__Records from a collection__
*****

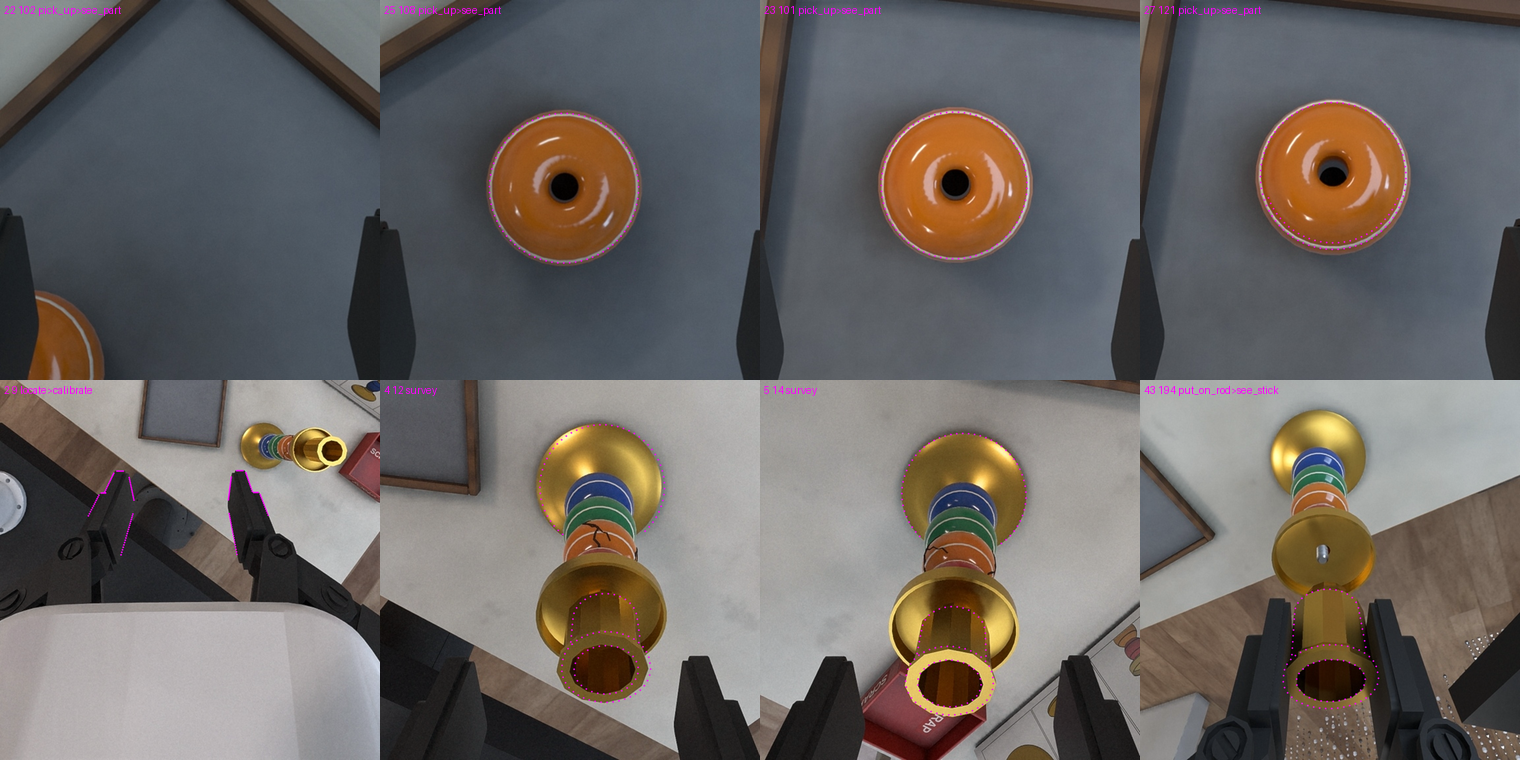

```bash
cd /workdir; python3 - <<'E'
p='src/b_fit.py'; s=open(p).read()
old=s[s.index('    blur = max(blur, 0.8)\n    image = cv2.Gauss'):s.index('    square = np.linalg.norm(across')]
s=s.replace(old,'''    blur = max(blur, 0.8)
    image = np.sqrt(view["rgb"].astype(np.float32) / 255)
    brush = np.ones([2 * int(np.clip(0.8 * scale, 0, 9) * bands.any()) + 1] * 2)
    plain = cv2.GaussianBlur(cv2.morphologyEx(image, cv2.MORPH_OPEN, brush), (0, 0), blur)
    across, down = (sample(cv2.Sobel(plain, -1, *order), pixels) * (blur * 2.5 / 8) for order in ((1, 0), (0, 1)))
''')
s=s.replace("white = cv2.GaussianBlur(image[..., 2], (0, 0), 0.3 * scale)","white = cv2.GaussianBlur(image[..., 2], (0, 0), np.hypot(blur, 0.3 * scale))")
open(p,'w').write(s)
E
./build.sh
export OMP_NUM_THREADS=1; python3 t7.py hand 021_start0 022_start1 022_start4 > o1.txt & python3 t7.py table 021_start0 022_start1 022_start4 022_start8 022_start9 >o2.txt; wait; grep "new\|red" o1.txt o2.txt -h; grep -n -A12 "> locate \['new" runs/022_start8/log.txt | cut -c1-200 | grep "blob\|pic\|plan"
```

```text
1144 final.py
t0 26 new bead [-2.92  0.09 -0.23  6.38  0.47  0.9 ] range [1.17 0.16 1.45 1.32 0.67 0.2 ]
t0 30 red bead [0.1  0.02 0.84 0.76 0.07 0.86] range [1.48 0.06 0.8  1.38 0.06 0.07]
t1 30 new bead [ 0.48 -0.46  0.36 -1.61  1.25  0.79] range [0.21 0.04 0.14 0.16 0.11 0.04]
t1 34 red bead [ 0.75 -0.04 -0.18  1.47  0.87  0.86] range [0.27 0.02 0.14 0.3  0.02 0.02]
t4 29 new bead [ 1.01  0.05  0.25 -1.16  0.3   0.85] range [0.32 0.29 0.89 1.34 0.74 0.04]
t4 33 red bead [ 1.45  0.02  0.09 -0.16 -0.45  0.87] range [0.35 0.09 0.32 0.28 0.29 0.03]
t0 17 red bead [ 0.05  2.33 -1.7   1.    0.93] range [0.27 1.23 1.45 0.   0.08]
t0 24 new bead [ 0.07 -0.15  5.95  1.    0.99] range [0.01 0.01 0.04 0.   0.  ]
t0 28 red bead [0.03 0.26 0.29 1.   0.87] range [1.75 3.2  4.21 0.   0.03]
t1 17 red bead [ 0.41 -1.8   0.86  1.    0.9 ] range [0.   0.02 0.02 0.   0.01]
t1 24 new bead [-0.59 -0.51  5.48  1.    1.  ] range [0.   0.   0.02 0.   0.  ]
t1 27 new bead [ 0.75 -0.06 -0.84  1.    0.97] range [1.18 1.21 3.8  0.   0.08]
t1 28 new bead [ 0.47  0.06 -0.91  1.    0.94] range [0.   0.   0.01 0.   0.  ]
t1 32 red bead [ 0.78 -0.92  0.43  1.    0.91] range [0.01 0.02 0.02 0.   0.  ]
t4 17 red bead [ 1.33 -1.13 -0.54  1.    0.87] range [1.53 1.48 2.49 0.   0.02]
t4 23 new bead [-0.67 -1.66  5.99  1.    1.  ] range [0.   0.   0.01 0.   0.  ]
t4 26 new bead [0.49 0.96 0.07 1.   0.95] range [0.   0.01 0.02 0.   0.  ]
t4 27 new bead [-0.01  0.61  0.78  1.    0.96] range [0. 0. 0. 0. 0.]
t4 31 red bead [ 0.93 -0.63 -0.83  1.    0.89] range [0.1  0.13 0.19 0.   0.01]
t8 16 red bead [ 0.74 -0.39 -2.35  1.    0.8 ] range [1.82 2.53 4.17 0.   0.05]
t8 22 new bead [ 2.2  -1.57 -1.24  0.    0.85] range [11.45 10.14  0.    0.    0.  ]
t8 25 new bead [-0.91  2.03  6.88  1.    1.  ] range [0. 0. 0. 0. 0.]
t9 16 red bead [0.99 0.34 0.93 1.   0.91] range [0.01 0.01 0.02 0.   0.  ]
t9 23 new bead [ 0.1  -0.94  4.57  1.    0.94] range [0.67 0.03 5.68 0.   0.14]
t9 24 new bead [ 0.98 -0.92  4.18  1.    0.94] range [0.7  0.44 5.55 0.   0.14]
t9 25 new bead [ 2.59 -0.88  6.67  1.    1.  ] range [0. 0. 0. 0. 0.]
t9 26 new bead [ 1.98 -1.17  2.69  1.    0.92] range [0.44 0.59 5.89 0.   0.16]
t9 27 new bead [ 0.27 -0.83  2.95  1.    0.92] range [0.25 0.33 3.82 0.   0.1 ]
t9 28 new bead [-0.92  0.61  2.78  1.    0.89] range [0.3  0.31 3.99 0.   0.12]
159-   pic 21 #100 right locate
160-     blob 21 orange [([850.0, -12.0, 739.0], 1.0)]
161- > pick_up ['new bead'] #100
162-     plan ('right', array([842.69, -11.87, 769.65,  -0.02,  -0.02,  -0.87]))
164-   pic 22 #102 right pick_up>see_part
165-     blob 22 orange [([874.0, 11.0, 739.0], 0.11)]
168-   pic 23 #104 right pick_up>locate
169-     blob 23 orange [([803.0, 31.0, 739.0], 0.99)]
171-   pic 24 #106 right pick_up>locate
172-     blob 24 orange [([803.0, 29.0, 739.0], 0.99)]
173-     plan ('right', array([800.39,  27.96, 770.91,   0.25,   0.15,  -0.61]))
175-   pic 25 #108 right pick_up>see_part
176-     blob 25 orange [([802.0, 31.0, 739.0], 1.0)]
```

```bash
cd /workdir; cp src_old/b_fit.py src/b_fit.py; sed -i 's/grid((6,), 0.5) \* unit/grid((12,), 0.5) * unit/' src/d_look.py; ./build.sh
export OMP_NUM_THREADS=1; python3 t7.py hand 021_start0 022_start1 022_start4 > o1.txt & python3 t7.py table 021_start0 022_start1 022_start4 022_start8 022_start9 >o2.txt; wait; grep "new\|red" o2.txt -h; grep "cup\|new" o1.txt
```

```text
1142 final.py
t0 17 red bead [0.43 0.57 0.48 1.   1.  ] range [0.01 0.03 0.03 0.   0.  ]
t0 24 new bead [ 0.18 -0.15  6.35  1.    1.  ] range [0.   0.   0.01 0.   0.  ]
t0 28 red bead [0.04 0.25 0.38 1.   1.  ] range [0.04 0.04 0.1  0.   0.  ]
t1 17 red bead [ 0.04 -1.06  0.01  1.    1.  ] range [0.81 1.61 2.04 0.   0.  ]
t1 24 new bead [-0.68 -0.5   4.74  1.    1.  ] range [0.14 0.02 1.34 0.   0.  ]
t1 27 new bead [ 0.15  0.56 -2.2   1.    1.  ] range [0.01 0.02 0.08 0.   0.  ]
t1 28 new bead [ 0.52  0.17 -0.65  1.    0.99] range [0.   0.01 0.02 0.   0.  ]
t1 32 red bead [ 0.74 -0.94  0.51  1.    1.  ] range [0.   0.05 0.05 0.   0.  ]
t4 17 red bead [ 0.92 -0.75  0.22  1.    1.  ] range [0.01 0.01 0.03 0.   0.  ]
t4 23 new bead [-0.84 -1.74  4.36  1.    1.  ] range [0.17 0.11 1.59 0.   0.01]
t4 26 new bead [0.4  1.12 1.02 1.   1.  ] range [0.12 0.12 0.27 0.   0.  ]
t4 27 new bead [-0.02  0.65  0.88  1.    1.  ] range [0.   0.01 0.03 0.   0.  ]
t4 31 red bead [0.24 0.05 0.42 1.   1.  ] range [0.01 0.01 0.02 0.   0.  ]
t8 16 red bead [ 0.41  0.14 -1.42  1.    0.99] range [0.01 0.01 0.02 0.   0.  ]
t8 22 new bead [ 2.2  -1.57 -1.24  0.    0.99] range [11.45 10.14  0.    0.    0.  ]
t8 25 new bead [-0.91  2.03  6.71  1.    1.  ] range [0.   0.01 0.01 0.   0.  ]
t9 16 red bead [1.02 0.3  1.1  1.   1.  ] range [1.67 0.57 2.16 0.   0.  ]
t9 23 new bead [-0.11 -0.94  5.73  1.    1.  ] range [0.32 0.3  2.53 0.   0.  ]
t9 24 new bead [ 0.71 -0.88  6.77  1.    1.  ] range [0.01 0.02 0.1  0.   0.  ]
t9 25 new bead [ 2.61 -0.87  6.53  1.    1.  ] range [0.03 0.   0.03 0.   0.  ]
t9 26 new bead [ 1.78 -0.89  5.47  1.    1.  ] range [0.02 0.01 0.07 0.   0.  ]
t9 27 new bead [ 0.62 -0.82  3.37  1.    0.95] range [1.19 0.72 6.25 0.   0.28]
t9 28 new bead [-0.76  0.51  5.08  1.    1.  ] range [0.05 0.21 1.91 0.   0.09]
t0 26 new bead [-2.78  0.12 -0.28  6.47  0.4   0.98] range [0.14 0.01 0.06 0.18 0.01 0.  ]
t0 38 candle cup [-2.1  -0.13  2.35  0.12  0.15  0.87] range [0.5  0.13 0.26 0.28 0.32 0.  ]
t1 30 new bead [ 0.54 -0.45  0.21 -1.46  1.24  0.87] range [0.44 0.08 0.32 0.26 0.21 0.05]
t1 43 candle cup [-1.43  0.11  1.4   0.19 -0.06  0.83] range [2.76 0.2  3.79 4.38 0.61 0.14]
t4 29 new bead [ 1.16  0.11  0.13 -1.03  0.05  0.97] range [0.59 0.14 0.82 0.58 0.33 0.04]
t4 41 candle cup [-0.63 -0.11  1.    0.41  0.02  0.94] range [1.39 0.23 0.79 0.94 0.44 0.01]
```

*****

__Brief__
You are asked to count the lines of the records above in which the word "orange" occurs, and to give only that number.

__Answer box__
5